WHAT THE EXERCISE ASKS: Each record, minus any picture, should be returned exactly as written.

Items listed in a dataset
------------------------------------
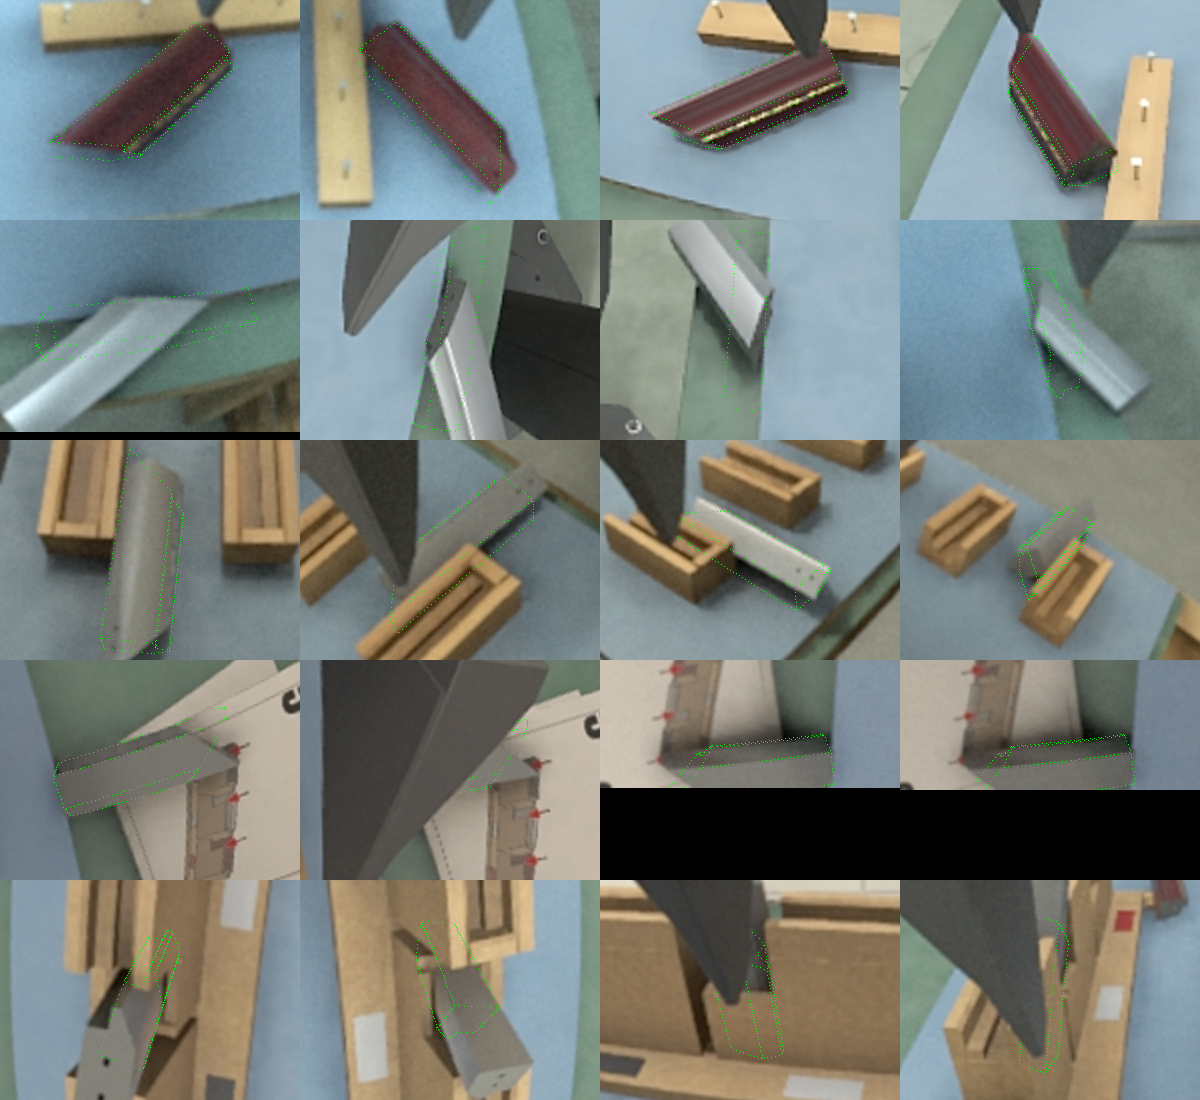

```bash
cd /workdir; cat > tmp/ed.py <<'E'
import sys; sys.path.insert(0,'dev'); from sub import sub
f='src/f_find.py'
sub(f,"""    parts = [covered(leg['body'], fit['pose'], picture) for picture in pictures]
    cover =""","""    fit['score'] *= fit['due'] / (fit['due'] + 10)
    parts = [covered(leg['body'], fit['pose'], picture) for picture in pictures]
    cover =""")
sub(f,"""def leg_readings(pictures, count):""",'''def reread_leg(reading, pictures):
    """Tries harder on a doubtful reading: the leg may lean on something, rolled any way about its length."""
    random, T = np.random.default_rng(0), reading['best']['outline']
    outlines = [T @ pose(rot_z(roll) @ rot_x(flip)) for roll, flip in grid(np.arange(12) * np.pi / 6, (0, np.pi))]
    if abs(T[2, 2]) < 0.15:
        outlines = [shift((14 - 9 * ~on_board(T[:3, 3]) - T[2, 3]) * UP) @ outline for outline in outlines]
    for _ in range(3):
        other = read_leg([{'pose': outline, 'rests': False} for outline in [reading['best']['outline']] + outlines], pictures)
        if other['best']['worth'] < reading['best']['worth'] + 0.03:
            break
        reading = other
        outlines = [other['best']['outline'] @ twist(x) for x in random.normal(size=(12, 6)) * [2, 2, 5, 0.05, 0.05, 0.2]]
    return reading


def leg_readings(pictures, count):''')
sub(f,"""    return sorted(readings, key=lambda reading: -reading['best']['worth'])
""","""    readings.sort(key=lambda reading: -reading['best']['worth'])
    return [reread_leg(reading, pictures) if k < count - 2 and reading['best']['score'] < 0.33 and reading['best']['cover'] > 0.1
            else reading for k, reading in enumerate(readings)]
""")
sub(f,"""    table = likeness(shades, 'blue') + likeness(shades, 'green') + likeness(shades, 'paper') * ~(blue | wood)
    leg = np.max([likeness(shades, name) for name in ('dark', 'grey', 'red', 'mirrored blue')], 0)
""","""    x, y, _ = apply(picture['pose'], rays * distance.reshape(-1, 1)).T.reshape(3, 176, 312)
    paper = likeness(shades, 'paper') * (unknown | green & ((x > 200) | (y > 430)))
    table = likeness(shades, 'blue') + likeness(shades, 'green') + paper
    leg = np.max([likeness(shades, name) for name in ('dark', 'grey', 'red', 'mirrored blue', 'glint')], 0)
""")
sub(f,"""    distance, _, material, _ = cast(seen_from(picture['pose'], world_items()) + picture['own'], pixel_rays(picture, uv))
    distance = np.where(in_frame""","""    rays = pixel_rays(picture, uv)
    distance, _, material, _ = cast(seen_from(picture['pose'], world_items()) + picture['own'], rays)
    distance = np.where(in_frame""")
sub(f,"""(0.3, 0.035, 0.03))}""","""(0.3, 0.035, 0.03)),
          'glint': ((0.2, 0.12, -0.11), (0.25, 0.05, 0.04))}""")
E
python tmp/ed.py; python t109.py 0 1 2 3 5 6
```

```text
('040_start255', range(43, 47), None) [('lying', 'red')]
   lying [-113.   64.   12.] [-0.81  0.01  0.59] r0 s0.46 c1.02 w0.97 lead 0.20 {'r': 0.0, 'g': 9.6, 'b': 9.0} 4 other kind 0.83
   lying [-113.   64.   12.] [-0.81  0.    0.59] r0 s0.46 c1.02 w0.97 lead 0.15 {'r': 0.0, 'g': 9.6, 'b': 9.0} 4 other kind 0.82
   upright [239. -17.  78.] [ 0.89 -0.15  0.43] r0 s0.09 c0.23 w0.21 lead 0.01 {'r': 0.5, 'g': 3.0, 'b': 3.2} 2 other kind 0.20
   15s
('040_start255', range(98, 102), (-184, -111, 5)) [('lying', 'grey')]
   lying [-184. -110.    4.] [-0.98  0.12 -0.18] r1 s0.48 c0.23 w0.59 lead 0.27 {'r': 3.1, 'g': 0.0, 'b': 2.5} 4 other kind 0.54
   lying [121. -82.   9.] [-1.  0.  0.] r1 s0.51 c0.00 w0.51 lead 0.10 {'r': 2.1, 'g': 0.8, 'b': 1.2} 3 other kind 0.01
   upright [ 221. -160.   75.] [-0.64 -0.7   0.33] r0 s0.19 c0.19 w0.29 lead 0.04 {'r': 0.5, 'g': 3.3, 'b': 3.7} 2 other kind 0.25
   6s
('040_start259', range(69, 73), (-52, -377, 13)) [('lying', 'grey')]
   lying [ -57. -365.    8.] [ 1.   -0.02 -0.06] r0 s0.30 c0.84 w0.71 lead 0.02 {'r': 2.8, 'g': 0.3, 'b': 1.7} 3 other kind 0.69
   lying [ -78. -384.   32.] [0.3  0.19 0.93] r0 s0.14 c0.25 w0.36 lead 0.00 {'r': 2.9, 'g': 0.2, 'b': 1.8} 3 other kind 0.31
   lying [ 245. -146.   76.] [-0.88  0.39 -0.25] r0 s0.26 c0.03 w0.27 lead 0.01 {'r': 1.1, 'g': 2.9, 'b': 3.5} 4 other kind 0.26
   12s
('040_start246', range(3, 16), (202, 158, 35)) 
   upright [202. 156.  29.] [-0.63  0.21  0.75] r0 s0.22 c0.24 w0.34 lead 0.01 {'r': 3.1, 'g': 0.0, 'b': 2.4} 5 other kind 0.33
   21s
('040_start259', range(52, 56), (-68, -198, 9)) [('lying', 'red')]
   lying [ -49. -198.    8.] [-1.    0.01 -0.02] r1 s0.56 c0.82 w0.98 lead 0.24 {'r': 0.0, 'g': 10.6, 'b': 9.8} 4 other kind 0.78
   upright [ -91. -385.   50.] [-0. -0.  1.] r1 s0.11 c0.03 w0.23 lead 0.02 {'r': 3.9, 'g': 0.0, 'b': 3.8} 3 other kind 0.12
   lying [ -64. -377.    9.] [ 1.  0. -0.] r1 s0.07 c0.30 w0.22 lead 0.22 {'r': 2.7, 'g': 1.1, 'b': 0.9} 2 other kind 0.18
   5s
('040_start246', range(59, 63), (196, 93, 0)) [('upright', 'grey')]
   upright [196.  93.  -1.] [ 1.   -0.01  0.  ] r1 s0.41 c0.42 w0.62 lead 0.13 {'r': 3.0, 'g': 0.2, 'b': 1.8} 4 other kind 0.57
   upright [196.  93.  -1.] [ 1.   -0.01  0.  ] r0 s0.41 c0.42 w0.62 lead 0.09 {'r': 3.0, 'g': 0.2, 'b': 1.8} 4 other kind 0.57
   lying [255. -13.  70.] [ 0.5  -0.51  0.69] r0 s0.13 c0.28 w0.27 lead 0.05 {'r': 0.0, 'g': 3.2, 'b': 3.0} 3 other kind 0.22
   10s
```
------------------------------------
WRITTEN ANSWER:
```bash
cd /workdir; cat > tmp/ed.py <<'E'
import sys; sys.path.insert(0,'dev'); from sub import sub
f='src/f_find.py'
sub(f,"""    parts = [covered(leg['body'], fit['pose'], picture) for picture in pictures]
    cover =""","""    fit['score'] *= fit['due'] / (fit['due'] + 10)
    parts = [covered(leg['body'], fit['pose'], picture) for picture in pictures]
    cover =""")
sub(f,"""def leg_readings(pictures, count):""",'''def reread_leg(reading, pictures):
    """Tries harder on a doubtful reading: the leg may lean on something, rolled any way about its length."""
    random, T = np.random.default_rng(0), reading['best']['outline']
    outlines = [T @ pose(rot_z(roll) @ rot_x(flip)) for roll, flip in grid(np.arange(12) * np.pi / 6, (0, np.pi))]
    if abs(T[2, 2]) < 0.15:
        outlines = [shift((14 - 9 * ~on_board(T[:3, 3]) - T[2, 3]) * UP) @ outline for outline in outlines]
    for _ in range(3):
        other = read_leg([{'pose': outline, 'rests': False} for outline in [reading['best']['outline']] + outlines], pictures)
        if other['best']['worth'] < reading['best']['worth'] + 0.03:
            break
        reading = other
        outlines = [other['best']['outline'] @ twist(x) for x in random.normal(size=(12, 6)) * [2, 2, 5, 0.05, 0.05, 0.2]]
    return reading


def leg_readings(pictures, count):''')
sub(f,"""    return sorted(readings, key=lambda reading: -reading['best']['worth'])
""","""    readings.sort(key=lambda reading: -reading['best']['worth'])
    return [reread_leg(reading, pictures) if k < count - 2 and reading['best']['score'] < 0.33 and reading['best']['cover'] > 0.1
            else reading for k, reading in enumerate(readings)]
""")
sub(f,"""    table = likeness(shades, 'blue') + likeness(shades, 'green') + likeness(shades, 'paper') * ~(blue | wood)
    leg = np.max([likeness(shades, name) for name in ('dark', 'grey', 'red', 'mirrored blue')], 0)
""","""    x, y, _ = apply(picture['pose'], rays * distance.reshape(-1, 1)).T.reshape(3, 176, 312)
    paper = likeness(shades, 'paper') * (unknown | green & ((x > 200) | (y > 430)))
    table = likeness(shades, 'blue') + likeness(shades, 'green') + paper
    leg = np.max([likeness(shades, name) for name in ('dark', 'grey', 'red', 'mirrored blue', 'glint')], 0)
""")
sub(f,"""    distance, _, material, _ = cast(seen_from(picture['pose'], world_items()) + picture['own'], pixel_rays(picture, uv))
    distance = np.where(in_frame""","""    rays = pixel_rays(picture, uv)
    distance, _, material, _ = cast(seen_from(picture['pose'], world_items()) + picture['own'], rays)
    distance = np.where(in_frame""")
sub(f,"""(0.3, 0.035, 0.03))}""","""(0.3, 0.035, 0.03)),
          'glint': ((0.2, 0.12, -0.11), (0.25, 0.05, 0.04))}""")
E
python tmp/ed.py; python t109.py 0 1 2 3 5 6
```

```text
('040_start255', range(43, 47), None) [('lying', 'red')]
   lying [-113.   64.   12.] [-0.81  0.01  0.59] r0 s0.46 c1.02 w0.97 lead 0.20 {'r': 0.0, 'g': 9.6, 'b': 9.0} 4 other kind 0.83
   lying [-113.   64.   12.] [-0.81  0.    0.59] r0 s0.46 c1.02 w0.97 lead 0.15 {'r': 0.0, 'g': 9.6, 'b': 9.0} 4 other kind 0.82
   upright [239. -17.  78.] [ 0.89 -0.15  0.43] r0 s0.09 c0.23 w0.21 lead 0.01 {'r': 0.5, 'g': 3.0, 'b': 3.2} 2 other kind 0.20
   15s
('040_start255', range(98, 102), (-184, -111, 5)) [('lying', 'grey')]
   lying [-184. -110.    4.] [-0.98  0.12 -0.18] r1 s0.48 c0.23 w0.59 lead 0.27 {'r': 3.1, 'g': 0.0, 'b': 2.5} 4 other kind 0.54
   lying [121. -82.   9.] [-1.  0.  0.] r1 s0.51 c0.00 w0.51 lead 0.10 {'r': 2.1, 'g': 0.8, 'b': 1.2} 3 other kind 0.01
   upright [ 221. -160.   75.] [-0.64 -0.7   0.33] r0 s0.19 c0.19 w0.29 lead 0.04 {'r': 0.5, 'g': 3.3, 'b': 3.7} 2 other kind 0.25
   6s
('040_start259', range(69, 73), (-52, -377, 13)) [('lying', 'grey')]
   lying [ -57. -365.    8.] [ 1.   -0.02 -0.06] r0 s0.30 c0.84 w0.71 lead 0.02 {'r': 2.8, 'g': 0.3, 'b': 1.7} 3 other kind 0.69
   lying [ -78. -384.   32.] [0.3  0.19 0.93] r0 s0.14 c0.25 w0.36 lead 0.00 {'r': 2.9, 'g': 0.2, 'b': 1.8} 3 other kind 0.31
   lying [ 245. -146.   76.] [-0.88  0.39 -0.25] r0 s0.26 c0.03 w0.27 lead 0.01 {'r': 1.1, 'g': 2.9, 'b': 3.5} 4 other kind 0.26
   12s
('040_start246', range(3, 16), (202, 158, 35)) 
   upright [202. 156.  29.] [-0.63  0.21  0.75] r0 s0.22 c0.24 w0.34 lead 0.01 {'r': 3.1, 'g': 0.0, 'b': 2.4} 5 other kind 0.33
   21s
('040_start259', range(52, 56), (-68, -198, 9)) [('lying', 'red')]
   lying [ -49. -198.    8.] [-1.    0.01 -0.02] r1 s0.56 c0.82 w0.98 lead 0.24 {'r': 0.0, 'g': 10.6, 'b': 9.8} 4 other kind 0.78
   upright [ -91. -385.   50.] [-0. -0.  1.] r1 s0.11 c0.03 w0.23 lead 0.02 {'r': 3.9, 'g': 0.0, 'b': 3.8} 3 other kind 0.12
   lying [ -64. -377.    9.] [ 1.  0. -0.] r1 s0.07 c0.30 w0.22 lead 0.22 {'r': 2.7, 'g': 1.1, 'b': 0.9} 2 other kind 0.18
   5s
('040_start246', range(59, 63), (196, 93, 0)) [('upright', 'grey')]
   upright [196.  93.  -1.] [ 1.   -0.01  0.  ] r1 s0.41 c0.42 w0.62 lead 0.13 {'r': 3.0, 'g': 0.2, 'b': 1.8} 4 other kind 0.57
   upright [196.  93.  -1.] [ 1.   -0.01  0.  ] r0 s0.41 c0.42 w0.62 lead 0.09 {'r': 3.0, 'g': 0.2, 'b': 1.8} 4 other kind 0.57
   lying [255. -13.  70.] [ 0.5  -0.51  0.69] r0 s0.13 c0.28 w0.27 lead 0.05 {'r': 0.0, 'g': 3.2, 'b': 3.0} 3 other kind 0.22
   10s
```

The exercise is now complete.